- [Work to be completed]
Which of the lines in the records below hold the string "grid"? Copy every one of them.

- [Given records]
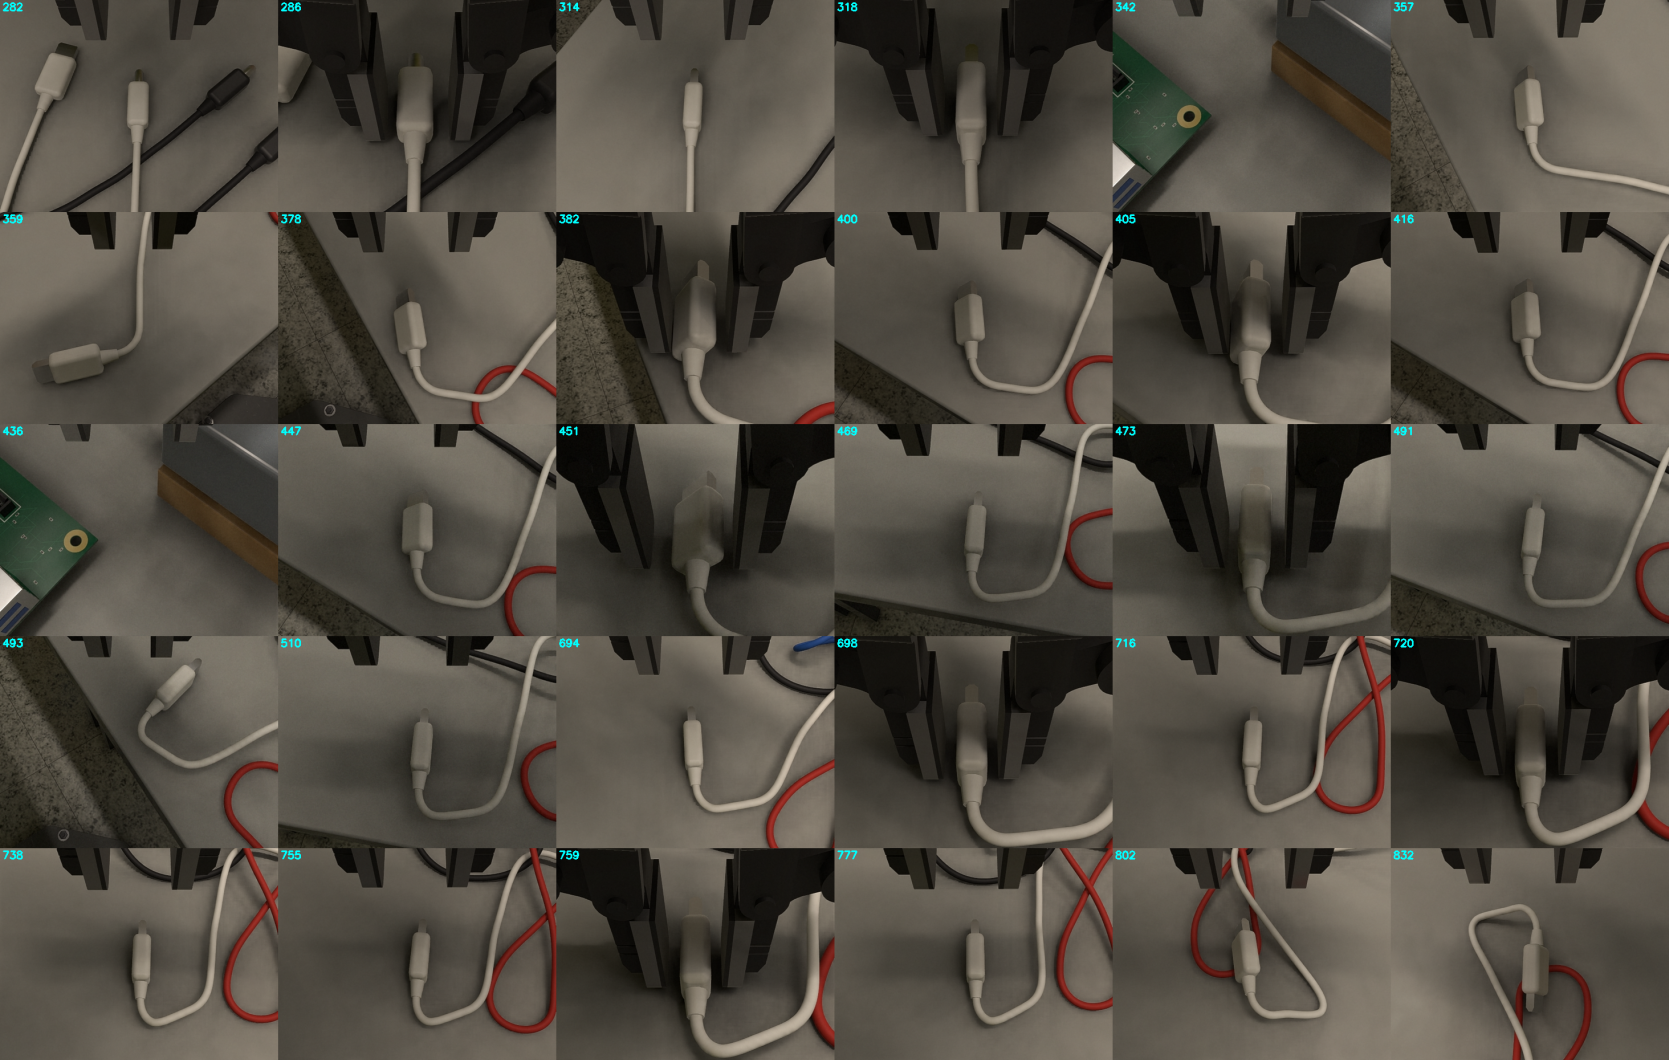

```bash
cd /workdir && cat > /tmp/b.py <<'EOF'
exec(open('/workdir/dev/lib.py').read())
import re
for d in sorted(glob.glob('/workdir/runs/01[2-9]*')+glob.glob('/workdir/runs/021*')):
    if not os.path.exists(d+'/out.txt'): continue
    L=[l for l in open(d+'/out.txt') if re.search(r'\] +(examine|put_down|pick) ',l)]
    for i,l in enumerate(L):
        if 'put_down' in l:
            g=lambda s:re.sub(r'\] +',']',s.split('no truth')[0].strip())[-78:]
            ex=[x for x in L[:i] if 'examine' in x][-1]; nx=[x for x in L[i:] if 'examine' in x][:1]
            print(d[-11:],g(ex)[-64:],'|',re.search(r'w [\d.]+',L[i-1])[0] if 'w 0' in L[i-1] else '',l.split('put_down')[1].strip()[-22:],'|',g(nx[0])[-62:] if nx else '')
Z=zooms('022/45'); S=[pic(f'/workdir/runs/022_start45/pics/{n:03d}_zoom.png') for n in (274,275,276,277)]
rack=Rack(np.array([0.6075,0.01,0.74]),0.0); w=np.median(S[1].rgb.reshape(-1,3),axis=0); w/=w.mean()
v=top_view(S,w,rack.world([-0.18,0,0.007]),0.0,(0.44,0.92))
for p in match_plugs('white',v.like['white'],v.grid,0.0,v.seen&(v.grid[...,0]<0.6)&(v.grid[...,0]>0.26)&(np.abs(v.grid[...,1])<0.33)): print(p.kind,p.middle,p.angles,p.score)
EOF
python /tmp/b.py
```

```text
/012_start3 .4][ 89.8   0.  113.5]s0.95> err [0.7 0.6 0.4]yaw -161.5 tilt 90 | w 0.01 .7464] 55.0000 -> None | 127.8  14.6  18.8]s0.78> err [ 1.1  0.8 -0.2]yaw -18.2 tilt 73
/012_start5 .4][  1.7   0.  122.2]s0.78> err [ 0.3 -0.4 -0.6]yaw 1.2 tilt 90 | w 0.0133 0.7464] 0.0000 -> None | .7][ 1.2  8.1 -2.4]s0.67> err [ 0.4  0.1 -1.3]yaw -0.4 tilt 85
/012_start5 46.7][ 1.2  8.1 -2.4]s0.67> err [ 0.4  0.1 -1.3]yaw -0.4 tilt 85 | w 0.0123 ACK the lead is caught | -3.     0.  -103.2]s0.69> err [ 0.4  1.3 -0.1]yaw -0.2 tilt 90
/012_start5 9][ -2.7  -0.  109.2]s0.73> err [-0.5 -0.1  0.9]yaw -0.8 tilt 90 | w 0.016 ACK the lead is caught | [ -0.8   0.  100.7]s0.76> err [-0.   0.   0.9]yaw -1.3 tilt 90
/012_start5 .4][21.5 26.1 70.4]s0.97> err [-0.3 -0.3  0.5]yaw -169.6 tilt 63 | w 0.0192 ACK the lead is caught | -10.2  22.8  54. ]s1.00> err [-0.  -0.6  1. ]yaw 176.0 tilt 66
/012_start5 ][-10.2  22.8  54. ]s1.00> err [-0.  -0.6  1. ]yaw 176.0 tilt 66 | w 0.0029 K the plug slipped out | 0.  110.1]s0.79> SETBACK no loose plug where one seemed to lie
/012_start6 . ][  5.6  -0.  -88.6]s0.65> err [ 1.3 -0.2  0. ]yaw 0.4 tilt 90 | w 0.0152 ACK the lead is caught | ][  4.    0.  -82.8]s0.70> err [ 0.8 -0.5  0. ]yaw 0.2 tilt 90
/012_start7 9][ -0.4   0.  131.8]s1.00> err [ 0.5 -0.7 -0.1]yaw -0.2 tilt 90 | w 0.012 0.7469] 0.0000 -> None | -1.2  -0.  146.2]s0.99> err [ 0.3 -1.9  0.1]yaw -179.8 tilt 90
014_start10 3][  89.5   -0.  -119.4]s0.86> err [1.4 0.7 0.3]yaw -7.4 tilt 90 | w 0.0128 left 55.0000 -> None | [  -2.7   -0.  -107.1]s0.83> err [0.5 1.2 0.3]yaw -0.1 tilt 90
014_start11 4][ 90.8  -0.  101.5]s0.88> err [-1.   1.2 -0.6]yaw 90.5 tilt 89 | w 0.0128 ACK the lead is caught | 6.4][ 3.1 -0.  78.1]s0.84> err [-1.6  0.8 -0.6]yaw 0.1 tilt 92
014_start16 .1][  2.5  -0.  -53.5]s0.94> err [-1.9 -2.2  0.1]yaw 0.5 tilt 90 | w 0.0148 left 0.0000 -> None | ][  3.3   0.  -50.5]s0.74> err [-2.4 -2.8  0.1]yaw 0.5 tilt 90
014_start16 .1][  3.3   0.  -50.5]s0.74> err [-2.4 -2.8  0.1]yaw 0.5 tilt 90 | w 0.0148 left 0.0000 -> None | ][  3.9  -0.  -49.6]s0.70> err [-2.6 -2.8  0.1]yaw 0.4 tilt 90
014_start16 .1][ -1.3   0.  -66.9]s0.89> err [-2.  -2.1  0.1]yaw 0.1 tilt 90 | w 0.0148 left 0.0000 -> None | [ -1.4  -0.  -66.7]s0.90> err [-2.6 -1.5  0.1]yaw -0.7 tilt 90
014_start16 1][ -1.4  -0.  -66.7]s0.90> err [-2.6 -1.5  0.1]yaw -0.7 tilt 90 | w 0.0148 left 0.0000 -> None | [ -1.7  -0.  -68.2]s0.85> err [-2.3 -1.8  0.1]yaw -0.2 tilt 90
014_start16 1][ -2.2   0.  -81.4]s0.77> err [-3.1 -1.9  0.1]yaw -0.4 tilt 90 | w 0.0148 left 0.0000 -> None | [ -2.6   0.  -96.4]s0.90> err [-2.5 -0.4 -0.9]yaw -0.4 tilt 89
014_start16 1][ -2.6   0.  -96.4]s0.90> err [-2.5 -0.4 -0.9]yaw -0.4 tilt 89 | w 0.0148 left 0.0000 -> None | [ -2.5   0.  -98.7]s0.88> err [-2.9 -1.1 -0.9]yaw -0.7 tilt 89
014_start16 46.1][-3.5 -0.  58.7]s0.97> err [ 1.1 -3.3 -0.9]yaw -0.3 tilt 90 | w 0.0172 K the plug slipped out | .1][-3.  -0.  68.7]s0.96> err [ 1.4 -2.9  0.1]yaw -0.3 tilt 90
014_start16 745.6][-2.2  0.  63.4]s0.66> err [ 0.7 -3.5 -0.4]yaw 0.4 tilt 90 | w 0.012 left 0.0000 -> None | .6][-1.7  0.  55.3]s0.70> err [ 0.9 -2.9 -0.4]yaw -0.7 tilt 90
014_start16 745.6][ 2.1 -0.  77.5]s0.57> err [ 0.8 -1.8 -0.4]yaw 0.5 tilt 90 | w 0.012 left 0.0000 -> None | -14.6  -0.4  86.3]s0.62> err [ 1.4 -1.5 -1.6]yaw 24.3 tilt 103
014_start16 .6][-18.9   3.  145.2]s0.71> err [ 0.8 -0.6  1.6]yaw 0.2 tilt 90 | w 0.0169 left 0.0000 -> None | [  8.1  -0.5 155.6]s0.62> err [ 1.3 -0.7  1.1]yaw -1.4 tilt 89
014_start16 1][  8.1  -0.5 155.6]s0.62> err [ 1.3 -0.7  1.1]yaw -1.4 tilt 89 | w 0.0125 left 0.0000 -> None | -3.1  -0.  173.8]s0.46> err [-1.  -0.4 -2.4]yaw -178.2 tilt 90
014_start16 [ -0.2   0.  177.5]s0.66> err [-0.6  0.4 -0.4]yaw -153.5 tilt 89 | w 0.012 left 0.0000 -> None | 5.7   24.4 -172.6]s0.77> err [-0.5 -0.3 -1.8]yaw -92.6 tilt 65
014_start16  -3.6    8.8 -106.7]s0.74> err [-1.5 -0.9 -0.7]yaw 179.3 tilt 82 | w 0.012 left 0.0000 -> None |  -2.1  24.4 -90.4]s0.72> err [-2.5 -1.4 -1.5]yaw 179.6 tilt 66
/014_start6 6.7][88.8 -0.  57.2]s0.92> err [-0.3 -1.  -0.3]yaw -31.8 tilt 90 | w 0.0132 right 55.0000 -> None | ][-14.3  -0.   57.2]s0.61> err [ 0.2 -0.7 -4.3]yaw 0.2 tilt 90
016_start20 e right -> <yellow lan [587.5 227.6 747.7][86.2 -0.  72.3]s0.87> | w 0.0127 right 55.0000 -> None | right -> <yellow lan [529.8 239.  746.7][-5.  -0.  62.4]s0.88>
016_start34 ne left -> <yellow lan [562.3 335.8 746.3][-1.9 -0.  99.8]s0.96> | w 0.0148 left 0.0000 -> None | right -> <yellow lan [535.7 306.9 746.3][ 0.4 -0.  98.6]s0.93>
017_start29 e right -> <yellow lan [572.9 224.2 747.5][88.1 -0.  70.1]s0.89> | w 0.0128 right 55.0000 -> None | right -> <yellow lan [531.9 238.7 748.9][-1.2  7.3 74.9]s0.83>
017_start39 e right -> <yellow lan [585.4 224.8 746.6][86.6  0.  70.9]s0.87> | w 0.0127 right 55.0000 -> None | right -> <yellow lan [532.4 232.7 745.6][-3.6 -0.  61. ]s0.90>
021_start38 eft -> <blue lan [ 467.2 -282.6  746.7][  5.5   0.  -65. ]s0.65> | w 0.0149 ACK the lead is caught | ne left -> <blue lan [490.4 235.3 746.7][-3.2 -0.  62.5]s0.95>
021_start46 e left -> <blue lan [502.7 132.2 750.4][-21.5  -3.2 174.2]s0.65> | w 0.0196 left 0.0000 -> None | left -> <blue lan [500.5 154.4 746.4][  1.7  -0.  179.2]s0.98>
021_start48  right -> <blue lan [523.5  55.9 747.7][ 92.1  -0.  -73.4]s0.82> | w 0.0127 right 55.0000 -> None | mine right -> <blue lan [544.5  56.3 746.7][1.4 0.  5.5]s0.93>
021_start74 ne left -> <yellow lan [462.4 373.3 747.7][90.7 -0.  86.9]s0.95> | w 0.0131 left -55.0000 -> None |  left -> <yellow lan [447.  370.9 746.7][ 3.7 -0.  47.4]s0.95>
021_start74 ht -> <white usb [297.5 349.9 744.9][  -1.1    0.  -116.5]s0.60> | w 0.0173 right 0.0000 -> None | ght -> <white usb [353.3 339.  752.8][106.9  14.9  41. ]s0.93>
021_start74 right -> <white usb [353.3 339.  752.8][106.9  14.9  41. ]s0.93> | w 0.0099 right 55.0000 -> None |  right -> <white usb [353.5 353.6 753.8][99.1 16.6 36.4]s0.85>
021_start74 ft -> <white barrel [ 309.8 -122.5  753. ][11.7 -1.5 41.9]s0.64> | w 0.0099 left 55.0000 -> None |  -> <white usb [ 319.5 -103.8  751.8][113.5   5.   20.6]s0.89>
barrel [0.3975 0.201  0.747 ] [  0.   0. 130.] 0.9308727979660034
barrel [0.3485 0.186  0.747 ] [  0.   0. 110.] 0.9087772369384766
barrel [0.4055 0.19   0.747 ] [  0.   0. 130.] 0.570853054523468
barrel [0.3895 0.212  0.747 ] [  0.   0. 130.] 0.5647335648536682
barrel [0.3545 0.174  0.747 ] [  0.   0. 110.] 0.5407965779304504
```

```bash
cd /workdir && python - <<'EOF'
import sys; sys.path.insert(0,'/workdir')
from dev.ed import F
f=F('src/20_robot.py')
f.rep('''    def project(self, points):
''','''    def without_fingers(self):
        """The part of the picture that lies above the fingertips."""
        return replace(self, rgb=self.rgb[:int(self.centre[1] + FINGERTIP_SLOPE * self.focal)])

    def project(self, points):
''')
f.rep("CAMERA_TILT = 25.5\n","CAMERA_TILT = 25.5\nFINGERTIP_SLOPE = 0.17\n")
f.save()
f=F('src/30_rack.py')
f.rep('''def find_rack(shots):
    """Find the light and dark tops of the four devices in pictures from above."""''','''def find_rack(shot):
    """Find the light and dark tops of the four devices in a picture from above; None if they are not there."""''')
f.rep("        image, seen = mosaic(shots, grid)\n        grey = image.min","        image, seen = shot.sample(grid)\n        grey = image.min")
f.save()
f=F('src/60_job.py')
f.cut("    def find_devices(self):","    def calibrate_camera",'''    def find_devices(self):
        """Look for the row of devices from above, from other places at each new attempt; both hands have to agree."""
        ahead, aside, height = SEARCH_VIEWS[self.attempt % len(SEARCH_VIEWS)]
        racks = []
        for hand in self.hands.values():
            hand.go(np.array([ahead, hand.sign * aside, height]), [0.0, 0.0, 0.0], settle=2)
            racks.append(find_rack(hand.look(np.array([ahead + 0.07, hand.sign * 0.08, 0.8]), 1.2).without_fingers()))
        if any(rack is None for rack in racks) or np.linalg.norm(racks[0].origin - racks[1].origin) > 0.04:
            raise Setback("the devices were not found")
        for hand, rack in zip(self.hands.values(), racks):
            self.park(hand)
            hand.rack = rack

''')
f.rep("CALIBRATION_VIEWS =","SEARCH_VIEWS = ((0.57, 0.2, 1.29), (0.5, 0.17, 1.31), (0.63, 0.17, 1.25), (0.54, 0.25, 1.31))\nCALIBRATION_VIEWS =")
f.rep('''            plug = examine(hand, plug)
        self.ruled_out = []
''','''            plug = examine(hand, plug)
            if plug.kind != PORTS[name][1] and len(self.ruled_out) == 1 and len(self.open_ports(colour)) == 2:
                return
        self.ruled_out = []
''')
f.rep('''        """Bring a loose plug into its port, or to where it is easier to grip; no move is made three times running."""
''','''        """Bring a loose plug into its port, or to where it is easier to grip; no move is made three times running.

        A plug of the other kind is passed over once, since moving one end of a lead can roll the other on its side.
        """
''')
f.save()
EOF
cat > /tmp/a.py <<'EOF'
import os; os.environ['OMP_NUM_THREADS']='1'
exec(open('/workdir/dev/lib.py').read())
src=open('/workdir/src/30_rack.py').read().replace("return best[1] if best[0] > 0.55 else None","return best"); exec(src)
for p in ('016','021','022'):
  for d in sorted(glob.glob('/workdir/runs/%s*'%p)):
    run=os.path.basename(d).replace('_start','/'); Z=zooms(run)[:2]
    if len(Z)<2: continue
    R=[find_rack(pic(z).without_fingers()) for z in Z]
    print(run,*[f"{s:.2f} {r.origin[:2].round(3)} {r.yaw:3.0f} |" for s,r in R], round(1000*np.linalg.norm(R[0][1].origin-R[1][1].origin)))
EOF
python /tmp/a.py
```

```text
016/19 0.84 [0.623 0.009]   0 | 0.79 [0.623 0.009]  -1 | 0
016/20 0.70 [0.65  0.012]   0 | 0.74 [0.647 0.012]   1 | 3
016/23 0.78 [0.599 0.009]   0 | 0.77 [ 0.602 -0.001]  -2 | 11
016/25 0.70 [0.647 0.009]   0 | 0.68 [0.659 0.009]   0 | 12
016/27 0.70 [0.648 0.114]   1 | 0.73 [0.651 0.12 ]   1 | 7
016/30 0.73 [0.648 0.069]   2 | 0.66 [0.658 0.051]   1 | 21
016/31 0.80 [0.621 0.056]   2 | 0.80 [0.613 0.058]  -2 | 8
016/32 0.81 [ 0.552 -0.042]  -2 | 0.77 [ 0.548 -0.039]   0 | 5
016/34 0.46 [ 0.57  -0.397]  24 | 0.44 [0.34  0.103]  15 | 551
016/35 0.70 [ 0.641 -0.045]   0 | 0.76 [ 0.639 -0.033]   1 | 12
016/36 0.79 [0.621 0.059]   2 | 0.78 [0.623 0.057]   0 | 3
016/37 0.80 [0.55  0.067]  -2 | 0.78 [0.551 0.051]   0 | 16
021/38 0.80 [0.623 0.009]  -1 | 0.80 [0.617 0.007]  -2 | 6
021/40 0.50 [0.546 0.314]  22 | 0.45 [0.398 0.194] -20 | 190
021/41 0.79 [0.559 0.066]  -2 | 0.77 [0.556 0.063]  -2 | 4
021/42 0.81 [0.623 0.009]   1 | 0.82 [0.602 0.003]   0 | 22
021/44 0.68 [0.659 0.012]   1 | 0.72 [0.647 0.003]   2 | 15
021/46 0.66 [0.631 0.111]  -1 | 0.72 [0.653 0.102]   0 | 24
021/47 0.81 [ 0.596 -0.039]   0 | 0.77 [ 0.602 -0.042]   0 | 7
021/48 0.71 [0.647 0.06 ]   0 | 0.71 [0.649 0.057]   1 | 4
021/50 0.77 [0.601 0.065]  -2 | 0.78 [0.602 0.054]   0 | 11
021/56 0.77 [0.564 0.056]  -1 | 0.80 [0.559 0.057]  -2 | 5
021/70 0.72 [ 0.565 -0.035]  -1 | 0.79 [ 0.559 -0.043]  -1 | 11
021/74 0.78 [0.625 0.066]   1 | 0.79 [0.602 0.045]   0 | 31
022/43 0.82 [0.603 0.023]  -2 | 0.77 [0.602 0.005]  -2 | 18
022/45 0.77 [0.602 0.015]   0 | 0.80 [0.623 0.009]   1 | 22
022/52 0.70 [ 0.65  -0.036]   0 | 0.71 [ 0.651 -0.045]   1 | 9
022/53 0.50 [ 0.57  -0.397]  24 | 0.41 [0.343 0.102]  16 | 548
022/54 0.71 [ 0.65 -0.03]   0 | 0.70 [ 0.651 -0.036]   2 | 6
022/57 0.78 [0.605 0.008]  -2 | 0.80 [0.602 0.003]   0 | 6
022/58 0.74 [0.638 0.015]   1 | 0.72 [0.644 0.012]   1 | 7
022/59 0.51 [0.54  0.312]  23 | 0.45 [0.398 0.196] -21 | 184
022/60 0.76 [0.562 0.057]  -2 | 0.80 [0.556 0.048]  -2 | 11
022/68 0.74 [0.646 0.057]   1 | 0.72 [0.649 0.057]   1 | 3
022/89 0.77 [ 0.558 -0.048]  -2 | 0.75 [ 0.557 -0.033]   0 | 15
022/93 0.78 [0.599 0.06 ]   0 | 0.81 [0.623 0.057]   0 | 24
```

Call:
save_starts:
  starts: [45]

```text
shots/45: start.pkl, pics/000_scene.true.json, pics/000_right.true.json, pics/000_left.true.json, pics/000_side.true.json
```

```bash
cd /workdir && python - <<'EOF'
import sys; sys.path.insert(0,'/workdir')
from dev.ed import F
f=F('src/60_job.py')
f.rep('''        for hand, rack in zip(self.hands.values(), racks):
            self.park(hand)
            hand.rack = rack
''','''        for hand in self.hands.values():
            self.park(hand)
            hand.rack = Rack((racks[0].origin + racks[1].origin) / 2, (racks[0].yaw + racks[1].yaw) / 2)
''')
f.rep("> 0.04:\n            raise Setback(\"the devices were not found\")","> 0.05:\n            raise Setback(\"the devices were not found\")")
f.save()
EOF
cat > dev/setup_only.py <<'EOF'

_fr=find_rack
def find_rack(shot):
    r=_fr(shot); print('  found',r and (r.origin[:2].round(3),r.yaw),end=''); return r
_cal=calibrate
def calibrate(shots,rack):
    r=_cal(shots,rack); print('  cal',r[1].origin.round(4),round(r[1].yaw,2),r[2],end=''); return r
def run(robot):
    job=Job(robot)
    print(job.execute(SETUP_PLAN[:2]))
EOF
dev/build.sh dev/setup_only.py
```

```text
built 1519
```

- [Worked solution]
for p in match_plugs('white',v.like['white'],v.grid,0.0,v.seen&(v.grid[...,0]<0.6)&(v.grid[...,0]>0.26)&(np.abs(v.grid[...,1])<0.33)): print(p.kind,p.middle,p.angles,p.score)
f.rep("        image, seen = mosaic(shots, grid)\n        grey = image.min","        image, seen = shot.sample(grid)\n        grey = image.min")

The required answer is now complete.